Conosco Marco Camandona da quando era un ragazzino. È sempre stata una persona gentile e sorridente, dando attorno a sé un senso di serenità, che penso sia una dote importante in un alpinista di grido, in una guida alpina affermata e in un capo spedizione vero leader di diverse imprese alpinistiche.
La mia famiglia conosce la sua da tempo e il papà Peppino, amico del mio, imprenditore nelle pompe funebri, era un valdostano duro e puro, pieno di verve e di joie de vivre, come contrappasso al suo lavoro.
Marco, negli scorsi giorni, con la salita del Gasherbrum I, ha completato la sua lunga cavalcata su tutti i 14 ottomila metri senza ossigeno ed è stata una gioia per tutti noi amici e una fierezza per tutti i valdostani con la nostra bandiera che è salita sempre con lui in vetta.
Un percorso la scalata di tutti gli 8000 iniziato nel 1996 e condiviso con tanti colleghi e amici sotto l’iniziale supervisione di altri due valdostani fuoriclasse, Abele Blanc e Adriano Favre.
Marco è un Alpinista con la a maiuscola e questo ha ancor più valore con le sue imprese intrise di capacità tecniche e di una visione etica della montagna, pensando agli eccessi di commercializzazione che stanno vivendo le vette himalayane con percorsi che portano ad avere vie affollate come un bus nell’ora di punta con dilettanti allo sbaraglio.
In una dichiarazione resa a caldo, quando era ancora ai piedi della montagna, Marco ha detto: ”Non è stato un “dovere” ma quasi un gioco, un piacere personale.
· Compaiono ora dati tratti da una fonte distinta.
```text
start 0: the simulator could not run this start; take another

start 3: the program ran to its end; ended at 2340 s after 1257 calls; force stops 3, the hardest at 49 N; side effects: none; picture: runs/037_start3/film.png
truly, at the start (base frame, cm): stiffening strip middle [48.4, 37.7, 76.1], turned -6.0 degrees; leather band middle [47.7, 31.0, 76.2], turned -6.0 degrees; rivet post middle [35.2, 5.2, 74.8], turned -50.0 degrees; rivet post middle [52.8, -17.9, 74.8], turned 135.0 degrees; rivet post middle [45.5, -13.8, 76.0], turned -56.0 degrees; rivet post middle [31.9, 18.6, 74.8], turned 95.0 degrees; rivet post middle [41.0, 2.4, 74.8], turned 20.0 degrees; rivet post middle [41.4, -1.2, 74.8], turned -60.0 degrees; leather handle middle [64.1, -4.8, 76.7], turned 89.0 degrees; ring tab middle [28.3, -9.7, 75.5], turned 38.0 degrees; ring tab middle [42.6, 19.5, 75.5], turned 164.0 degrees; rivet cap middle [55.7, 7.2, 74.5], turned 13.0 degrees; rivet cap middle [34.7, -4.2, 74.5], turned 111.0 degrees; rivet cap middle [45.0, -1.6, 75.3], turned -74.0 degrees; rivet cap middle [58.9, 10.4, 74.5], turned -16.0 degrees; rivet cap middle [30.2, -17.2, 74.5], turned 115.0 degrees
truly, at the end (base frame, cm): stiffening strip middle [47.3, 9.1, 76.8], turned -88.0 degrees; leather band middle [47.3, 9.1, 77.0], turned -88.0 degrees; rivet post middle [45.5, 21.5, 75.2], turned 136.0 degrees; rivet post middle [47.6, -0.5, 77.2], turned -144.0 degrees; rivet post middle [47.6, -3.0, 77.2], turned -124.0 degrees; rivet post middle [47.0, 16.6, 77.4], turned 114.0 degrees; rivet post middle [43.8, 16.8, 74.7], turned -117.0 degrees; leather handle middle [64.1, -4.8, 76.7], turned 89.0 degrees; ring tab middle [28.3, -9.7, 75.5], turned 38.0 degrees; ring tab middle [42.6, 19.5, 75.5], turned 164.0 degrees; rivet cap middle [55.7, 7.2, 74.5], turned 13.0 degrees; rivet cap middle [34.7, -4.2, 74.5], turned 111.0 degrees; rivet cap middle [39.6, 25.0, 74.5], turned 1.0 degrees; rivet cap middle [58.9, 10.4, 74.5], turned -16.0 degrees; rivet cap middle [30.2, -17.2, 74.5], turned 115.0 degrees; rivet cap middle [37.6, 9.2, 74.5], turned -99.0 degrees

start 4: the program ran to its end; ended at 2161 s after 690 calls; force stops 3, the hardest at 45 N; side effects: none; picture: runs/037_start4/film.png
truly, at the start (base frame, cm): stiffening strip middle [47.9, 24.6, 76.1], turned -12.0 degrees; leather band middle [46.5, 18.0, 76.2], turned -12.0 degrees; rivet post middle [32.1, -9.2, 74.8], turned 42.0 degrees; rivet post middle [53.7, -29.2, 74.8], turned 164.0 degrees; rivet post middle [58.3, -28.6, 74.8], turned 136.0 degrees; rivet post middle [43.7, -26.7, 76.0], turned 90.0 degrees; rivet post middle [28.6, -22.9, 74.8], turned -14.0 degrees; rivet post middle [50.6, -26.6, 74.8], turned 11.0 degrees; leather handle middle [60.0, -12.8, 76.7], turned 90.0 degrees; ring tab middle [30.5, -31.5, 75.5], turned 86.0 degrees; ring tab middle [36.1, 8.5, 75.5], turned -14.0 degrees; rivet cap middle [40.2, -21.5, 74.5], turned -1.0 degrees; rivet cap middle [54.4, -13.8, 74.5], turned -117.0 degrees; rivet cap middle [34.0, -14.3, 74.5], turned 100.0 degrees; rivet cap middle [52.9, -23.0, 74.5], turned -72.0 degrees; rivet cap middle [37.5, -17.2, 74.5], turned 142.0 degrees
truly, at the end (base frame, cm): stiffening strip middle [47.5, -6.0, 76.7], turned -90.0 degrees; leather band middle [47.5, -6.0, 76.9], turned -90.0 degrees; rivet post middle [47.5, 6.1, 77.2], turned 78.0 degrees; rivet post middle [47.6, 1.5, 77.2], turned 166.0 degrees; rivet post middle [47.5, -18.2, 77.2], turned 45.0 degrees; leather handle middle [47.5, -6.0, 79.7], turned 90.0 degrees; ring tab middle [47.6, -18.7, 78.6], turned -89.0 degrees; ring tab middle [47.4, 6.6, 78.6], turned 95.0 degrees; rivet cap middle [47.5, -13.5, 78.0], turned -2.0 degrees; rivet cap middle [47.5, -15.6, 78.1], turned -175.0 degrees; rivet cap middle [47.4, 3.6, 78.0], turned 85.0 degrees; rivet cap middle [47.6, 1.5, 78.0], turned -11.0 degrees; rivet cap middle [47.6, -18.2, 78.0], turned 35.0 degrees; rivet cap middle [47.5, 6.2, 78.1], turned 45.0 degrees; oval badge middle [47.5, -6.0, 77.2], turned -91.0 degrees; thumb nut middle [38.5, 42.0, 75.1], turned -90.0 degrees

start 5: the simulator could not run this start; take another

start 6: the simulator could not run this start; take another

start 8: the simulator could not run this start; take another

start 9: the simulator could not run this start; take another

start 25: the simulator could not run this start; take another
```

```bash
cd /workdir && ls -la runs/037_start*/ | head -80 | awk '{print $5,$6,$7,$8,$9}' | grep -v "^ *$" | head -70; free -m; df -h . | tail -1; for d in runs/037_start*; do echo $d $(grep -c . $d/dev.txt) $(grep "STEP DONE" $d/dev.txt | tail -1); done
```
Le vette sono venute una dopo l’altra e, quando ha iniziato ad avvicinarsi la quattordicesima, l’idea di provare a salirle tutte si concretizzava, sempre con professionalità, preparazione, concentrazione e tanta determinazione”. E ha aggiunto: ”Un ringraziamento speciale va ai miei genitori e in particolare a mia moglie Barbara, che mi ha sempre sostenuto, aiutato e spronato nei momenti un po’ più bui e ha sempre “sopportato” i lunghi periodi di assenza da casa”.
Bella anche l’intervista di Floriana Rullo sul Corriere. È importante quando racconta dell’orfanotrofio a Kathmandu: “Io e Barbara non abbiamo avuto figli. Così abbiamo scelto di occuparci di questi bimbi che, altrimenti, non avrebbero avuto futuro. Per farlo mi sono ispirato all’ospedale creato Silvio Mondinelli”.
Ci si riferisce ad un ospedale costruito lungo la principale arteria di collegamento tra Kathmandu e Pokara allo scopo di assicurare assistenza qualificata e tempestiva alle numerosissime vittime degli incidenti stradali nel percorso.
Più avanti torna sulla stretta intesa con Barbara: ”In inverno la Valle d’Aosta è la nostra casa. Abbiamo lavoro, amici, legami. Nel cuore delle mie Alpi ho scalato tutti 4 mila, per allenarmi al meglio. In montagna si è sempre sul filo del rasoio, non si può sbagliare”.
E ritorna su quello che è diventata come una seconda patria: ”Amo la mia Valle d’Aosta, ma un pezzo del mio cuore è in Nepal. Appena posso riparto, non solo per le ascese…». Il non avere figli mi ha spinto, nel 2015, a decidere che ogni impresa avrebbe dovuto aiutare i bimbi meno fortunati. Avevo appena scalato il Kangchenjunga. Ora stiamo vedendo crescere 25 bambini, li consideriamo come nostri. Hanno dai 6 ai 17 anni. Altri sono già maggiorenni e sono già usciti dalla casa famiglia. Non hanno genitori o i genitori non potevano crescerli”.
Sul sito sito viene meglio dettagliato il progetto umanitario: “Dal 2015, si è dedicato a un progetto umanitario in Nepal creando, insieme a sua moglie e a un gruppo di amici, la Onlus "Sanonani", che in Nepalese significa "piccolo bambino". Il progetto è rivolto ai bimbi soli e alle famiglie che non possono dare sostentamento a figli numerosi, con l'intento di creare una vera e propria casa famiglia, dove poter trovare un pasto caldo, un letto, l'istruzione e tutto il sostegno necessario”.
Come si fa a non voler bene a persone così?